De um modo geral, não temos tempo para comemorar nem para lamentar erros: há sempre uma tarefa à frente
Em maio, tiro férias. Não paro de escrever. Na verdade, dedico-me a escrever bobagens, ler livros inúteis e trabalhar imagens sem nenhum valor comercial.
Continuo com olho no mundo.
A OMS suspendeu a emergência internacional, embora a pandemia não tenha acabado. Bill Gates é um bilionário, sou apenas um remediado, como se diz em Minas. No entanto concordo plenamente com ele que é necessário trabalhar para evitar a próxima pandemia.
Gates propõe uma estrutura mundial de vigilância que custaria US$ 1 bilhão por ano, um décimo dos gastos em defesa, uma gota no oceano de trilhões de dólares perdidos com uma pandemia.
No livro “Como evitar a próxima pandemia”, ele fala na necessidade de haver um bom número de pessoas que acordam todas as manhãs pensando no tema. Não é meu caso. Às vezes acordo de pá virada; às vezes, melancólico.
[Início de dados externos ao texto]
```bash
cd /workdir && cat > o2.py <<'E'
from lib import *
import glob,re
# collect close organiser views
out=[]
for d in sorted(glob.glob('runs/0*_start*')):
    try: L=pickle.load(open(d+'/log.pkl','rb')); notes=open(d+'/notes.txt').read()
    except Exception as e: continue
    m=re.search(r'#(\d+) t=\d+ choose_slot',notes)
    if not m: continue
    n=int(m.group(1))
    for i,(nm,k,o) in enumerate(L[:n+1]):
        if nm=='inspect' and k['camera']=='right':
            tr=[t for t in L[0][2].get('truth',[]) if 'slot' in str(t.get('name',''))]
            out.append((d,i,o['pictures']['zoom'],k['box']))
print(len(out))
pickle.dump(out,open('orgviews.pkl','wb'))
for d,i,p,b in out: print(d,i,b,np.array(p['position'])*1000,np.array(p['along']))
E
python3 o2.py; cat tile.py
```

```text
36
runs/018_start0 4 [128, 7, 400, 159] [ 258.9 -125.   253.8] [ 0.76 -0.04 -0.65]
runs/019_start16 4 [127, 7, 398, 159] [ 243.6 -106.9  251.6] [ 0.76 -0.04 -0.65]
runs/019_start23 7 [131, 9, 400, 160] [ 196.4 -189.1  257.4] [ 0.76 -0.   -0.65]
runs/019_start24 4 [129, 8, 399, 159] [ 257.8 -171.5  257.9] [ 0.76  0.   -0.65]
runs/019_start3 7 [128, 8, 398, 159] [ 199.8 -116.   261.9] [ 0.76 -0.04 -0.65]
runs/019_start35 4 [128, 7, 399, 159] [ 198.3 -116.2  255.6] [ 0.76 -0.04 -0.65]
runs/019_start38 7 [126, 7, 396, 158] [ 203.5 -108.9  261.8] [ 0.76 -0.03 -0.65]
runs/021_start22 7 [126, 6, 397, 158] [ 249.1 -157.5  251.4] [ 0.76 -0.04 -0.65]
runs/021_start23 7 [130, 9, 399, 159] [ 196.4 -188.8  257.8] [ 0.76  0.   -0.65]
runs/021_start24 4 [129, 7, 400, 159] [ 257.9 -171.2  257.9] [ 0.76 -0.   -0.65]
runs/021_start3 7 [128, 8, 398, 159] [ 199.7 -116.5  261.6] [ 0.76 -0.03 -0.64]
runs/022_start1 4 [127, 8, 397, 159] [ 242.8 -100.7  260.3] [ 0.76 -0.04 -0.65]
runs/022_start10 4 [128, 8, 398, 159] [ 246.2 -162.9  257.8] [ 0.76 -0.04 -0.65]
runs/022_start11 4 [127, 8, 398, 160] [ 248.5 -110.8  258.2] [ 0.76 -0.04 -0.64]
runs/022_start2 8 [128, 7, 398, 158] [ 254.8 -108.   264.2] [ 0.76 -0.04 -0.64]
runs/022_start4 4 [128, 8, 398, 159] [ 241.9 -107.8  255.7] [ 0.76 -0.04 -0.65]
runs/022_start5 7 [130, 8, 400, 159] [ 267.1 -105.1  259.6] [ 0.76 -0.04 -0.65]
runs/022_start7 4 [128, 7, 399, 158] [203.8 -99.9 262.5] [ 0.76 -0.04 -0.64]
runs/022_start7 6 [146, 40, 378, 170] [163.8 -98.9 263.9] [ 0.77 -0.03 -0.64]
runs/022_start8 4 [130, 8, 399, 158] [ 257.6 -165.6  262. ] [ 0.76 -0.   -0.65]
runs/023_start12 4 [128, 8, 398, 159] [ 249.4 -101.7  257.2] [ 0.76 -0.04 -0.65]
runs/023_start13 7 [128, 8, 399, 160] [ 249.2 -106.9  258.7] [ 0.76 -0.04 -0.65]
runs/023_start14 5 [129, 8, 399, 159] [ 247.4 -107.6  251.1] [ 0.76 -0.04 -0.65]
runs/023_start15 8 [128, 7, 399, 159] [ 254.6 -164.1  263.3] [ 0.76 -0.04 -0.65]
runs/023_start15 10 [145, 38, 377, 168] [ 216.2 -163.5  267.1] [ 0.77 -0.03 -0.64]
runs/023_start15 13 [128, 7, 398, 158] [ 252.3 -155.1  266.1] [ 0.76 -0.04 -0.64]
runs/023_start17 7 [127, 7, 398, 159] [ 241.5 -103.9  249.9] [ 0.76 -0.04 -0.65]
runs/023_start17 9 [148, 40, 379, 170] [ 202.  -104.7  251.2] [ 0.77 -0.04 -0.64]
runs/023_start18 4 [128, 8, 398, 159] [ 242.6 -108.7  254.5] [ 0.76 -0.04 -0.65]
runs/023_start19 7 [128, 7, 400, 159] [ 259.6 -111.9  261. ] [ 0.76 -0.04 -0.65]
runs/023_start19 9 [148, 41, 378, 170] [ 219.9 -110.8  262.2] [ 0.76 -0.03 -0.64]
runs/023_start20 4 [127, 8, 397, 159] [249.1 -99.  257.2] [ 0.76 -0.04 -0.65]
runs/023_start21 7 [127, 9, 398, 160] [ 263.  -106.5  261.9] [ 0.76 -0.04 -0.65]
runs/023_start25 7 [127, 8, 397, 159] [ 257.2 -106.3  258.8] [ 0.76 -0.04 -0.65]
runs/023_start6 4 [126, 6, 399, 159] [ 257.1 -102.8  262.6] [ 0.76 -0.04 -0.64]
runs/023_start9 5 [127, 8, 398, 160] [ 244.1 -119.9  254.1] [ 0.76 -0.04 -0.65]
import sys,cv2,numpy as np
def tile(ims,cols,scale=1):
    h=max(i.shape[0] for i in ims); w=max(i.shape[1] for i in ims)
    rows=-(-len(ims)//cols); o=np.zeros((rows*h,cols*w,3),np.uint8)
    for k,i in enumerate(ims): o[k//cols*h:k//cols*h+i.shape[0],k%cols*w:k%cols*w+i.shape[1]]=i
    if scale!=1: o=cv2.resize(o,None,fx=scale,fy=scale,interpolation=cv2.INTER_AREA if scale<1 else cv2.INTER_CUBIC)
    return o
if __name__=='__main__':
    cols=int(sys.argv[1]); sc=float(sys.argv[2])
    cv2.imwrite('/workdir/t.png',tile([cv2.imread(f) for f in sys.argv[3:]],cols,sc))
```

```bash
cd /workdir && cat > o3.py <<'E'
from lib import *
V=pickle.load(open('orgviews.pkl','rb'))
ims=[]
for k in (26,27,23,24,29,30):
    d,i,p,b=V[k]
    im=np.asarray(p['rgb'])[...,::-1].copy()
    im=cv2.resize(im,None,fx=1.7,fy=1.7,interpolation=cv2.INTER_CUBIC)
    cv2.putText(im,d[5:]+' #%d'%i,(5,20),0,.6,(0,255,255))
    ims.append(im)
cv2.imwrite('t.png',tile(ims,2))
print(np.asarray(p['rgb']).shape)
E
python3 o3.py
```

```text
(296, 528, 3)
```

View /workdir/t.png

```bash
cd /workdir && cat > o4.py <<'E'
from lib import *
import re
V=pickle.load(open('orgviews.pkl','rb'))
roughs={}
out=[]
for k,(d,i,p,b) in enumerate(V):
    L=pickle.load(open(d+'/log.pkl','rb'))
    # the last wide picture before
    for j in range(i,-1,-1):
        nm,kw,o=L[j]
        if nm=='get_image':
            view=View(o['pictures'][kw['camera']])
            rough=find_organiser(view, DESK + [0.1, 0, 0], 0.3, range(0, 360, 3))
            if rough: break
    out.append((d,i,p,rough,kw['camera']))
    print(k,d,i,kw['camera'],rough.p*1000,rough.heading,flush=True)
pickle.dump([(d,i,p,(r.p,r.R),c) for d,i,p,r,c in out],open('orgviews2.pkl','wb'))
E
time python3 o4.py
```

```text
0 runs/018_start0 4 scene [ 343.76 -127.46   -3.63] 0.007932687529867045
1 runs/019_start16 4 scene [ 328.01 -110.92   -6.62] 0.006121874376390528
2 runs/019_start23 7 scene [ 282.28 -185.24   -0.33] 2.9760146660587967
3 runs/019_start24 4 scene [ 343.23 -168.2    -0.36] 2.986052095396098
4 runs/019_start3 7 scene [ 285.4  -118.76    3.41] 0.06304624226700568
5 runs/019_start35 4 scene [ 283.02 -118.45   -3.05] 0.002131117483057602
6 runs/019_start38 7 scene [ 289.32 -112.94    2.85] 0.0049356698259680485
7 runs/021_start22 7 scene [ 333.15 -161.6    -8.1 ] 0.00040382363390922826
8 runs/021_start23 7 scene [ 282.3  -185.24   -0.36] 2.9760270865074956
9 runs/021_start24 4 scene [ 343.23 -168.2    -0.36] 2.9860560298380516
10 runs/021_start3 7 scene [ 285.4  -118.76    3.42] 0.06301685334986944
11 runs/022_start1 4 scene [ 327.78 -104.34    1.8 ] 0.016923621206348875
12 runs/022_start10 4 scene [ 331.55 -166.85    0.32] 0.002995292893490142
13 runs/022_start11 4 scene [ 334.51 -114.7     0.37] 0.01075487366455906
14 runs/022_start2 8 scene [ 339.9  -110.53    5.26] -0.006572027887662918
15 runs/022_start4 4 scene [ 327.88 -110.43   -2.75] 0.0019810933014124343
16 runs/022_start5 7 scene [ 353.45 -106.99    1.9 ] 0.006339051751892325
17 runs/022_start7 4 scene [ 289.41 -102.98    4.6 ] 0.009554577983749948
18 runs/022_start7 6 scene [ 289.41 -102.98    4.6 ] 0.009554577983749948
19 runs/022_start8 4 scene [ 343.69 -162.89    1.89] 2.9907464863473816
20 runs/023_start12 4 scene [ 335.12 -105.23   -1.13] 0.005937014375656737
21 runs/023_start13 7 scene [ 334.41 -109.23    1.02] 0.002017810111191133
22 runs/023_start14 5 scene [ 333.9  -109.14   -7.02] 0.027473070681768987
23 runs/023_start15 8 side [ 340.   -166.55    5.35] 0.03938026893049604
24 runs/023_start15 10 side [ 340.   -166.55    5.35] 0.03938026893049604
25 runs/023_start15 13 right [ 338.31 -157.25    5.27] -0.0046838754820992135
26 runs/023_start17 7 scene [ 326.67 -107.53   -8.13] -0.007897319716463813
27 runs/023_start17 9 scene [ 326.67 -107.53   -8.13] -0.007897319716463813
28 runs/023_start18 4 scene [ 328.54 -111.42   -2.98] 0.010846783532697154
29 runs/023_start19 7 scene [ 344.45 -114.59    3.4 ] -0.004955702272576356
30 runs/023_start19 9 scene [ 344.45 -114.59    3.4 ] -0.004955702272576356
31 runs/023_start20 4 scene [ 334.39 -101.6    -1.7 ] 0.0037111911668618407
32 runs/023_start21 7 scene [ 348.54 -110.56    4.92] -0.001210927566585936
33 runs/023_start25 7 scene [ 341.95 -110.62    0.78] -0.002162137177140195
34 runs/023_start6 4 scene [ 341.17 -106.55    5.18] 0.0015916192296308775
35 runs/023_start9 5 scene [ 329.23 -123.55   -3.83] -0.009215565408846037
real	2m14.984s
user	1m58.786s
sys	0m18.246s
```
Nem todas as manhãs dedico à humanidade.
Mas isso não significa que não possa ajudar. Nos meus 65 anos de profissão, nunca vi uma etapa tão produtiva do jornalismo como durante a pandemia. De modo geral, não temos tempo para comemorar nem para lamentar erros: há sempre uma tarefa à frente.
Escrevi um diário com mais de 250 entradas. Tornei-me mais aberto ao que C.P. Snow chama de terceira cultura: cientistas e divulgadores que aos poucos vão substituindo os intelectuais tradicionais, revelando alguns sentidos mais profundos de nossa vida, redefinindo quem somos nós.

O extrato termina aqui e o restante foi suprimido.